Nada tenía sentido. La piel estaba caliente, no podía tratarse de un cadáver. Tenía que ser una señal de los elementos. Le estaban dando una oportunidad y debía aprovecharla. Su misión era desenterrar a la persona que se ocultaba debajo de ella. Sus manos estaban casi congeladas. Las sentía duras y acartonadas, palear la nieve era casi imposible. La frustración comenzó a invadirla. Era una oportunidad única, un mensaje de esperanza del universo, tenía que lograrlo.
Observando la nariz con desesperación descubrió que le parecía familiar. Mirándola con más atención se dio cuenta de que era nada más y nada menos que una parte de la cara de Kunik. En aquel momento se encendió otra luz, pero esta vez dentro de ella. Ahora que sabía que era su prometido quien se escondía bajo la nieve, vio con claridad lo que tenía que hacer. Colocando sus dos manos a los lados de la tibia montañita, se agachó y comenzó a frotar su propia nariz con la que sobresalía de la nieve.
Se concentró en pensar en la naturaleza que les daba la vida mientras lo hacía. En lo cálido que puede ser el sol aún entre tanta nieve, en el placer de un fuego chispeante en una noche helada, en una taza de hierbas calientes dentro de un iglú de hielo, en la piel tibia de su pareja, en su respiración cuando sus besos le recorrían toda la piel.

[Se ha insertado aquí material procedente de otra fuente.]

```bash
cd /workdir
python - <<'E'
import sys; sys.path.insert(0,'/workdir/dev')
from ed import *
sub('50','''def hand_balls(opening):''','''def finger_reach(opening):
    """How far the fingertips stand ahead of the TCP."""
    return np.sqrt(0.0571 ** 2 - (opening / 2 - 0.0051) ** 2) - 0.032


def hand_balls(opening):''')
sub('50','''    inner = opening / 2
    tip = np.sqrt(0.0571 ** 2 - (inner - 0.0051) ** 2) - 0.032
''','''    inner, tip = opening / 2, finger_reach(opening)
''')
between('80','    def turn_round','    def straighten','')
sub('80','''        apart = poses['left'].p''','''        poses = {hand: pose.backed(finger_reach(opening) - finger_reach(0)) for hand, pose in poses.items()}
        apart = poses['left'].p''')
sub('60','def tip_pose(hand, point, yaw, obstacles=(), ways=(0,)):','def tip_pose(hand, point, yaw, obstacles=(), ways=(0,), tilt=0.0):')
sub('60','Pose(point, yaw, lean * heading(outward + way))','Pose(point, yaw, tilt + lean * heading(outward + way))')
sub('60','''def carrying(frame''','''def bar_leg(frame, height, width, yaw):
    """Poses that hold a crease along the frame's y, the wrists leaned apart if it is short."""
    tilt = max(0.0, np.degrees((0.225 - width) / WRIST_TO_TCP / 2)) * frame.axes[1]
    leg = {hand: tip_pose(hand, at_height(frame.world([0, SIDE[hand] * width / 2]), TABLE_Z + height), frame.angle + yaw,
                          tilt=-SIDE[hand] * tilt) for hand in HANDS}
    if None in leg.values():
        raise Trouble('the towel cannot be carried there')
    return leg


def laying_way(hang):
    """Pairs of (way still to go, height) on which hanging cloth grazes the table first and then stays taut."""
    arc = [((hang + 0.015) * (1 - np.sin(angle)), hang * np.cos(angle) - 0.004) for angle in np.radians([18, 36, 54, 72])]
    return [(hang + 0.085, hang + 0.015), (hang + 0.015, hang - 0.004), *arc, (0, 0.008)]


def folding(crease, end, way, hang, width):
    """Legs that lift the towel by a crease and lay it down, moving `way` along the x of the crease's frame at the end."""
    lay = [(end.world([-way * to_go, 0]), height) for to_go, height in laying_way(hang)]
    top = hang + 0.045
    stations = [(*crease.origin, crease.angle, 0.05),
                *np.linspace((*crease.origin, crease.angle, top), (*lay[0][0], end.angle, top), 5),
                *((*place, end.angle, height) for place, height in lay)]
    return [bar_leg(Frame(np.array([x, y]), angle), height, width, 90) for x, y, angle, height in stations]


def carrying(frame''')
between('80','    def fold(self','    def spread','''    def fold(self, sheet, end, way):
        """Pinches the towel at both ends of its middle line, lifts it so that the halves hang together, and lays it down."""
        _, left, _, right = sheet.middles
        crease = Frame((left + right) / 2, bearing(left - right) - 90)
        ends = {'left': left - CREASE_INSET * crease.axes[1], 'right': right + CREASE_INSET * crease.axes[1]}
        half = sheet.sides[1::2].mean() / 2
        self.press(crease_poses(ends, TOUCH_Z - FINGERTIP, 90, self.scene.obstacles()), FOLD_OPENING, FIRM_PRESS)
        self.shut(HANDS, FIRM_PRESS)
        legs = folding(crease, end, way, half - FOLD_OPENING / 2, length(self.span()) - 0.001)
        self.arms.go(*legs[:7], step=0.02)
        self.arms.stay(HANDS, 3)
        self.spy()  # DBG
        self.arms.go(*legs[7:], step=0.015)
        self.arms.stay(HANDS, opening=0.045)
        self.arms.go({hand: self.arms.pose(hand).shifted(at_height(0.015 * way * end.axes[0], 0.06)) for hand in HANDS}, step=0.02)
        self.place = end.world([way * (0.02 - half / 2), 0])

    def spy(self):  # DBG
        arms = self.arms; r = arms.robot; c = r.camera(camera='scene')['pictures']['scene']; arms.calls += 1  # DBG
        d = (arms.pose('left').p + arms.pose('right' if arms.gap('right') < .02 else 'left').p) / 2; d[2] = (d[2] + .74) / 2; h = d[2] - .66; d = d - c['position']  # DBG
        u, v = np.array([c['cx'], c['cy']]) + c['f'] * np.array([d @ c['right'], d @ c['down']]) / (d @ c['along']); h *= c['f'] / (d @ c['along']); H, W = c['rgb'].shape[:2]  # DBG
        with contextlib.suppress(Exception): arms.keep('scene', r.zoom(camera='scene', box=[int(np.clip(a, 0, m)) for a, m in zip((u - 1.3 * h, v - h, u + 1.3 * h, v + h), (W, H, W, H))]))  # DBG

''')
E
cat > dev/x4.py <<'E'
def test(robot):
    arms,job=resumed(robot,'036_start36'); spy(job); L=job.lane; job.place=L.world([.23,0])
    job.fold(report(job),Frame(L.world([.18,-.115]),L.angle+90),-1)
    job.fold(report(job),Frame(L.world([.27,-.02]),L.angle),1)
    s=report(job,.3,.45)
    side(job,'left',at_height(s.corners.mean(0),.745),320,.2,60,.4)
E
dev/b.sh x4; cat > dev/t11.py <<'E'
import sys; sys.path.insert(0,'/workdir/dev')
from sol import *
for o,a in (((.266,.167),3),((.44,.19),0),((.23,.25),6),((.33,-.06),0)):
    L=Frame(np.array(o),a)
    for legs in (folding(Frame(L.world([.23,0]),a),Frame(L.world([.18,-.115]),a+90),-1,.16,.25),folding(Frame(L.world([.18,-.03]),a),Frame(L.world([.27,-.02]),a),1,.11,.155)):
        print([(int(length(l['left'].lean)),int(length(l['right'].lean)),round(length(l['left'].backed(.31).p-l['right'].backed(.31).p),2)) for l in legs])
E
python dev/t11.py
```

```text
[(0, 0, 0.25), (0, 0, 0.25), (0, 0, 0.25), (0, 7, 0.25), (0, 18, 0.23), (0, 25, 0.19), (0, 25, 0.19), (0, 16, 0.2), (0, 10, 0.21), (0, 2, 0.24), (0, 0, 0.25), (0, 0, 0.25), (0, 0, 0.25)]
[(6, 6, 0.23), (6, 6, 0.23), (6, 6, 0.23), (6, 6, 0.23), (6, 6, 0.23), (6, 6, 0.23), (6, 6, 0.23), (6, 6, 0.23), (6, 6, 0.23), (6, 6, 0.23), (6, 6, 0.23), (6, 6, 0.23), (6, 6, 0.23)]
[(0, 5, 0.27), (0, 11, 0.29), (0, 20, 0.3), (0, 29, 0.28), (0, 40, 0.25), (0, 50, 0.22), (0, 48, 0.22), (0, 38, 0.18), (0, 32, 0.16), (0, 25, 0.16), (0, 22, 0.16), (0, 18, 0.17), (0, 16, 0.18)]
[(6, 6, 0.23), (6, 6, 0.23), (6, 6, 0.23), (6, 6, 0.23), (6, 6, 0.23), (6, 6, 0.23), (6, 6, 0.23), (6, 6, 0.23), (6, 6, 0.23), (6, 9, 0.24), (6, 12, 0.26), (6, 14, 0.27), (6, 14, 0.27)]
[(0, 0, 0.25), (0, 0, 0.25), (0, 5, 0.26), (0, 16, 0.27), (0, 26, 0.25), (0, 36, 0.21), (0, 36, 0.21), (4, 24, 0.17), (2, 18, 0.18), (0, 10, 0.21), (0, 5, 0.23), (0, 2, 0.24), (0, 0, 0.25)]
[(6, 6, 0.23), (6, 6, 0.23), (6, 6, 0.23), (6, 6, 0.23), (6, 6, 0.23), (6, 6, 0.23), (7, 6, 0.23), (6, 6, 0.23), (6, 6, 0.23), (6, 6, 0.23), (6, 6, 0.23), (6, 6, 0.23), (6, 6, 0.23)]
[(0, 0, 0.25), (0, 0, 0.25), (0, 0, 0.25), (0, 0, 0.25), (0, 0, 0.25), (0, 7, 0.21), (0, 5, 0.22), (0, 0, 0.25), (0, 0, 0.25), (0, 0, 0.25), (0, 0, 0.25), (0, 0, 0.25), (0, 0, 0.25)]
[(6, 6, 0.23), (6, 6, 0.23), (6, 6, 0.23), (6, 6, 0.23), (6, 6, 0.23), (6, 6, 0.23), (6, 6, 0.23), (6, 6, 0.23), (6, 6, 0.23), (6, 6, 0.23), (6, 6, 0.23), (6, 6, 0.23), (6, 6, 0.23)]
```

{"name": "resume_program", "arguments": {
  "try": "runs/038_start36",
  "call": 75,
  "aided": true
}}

Taomara mantenía los ojos cerrados mientras evocaba todas aquellas imágenes en su mente, no podía verlo, pero sentía como una luz de vida conectaba su cuerpo con el de su prometido, que empezó a moverse debajo de la nieve. Sus brazos aparecieron repentinamente y sacando su cabeza de entre los blancos copos, abrazó a su amada.
Inundados por aquella luz de energía vital, de alrededor de Kunik fueron surgiendo el resto de los miembros de la tribu. Poco a poco un brazo salió a la superficie y Kunik fue a tirar de él para desenterrar a uno de sus amigos. Un poco más alejado lo primero en asomarse fue un dedo gordo, para dar paso a una pierna y después al cuerpo entero de un joven cazador.
Un rato después de que Taomara encontrara a su pareja, todos los cazadores estaban con ellos en la superficie. Habían dejado sus presas en una cueva cercana, cuando un alud los había atrapado a todos bajo una capa de nieve. Por suerte para ellos había aparecido Taomara, que con ayuda de los elementos, los había salvado con un beso esquimal.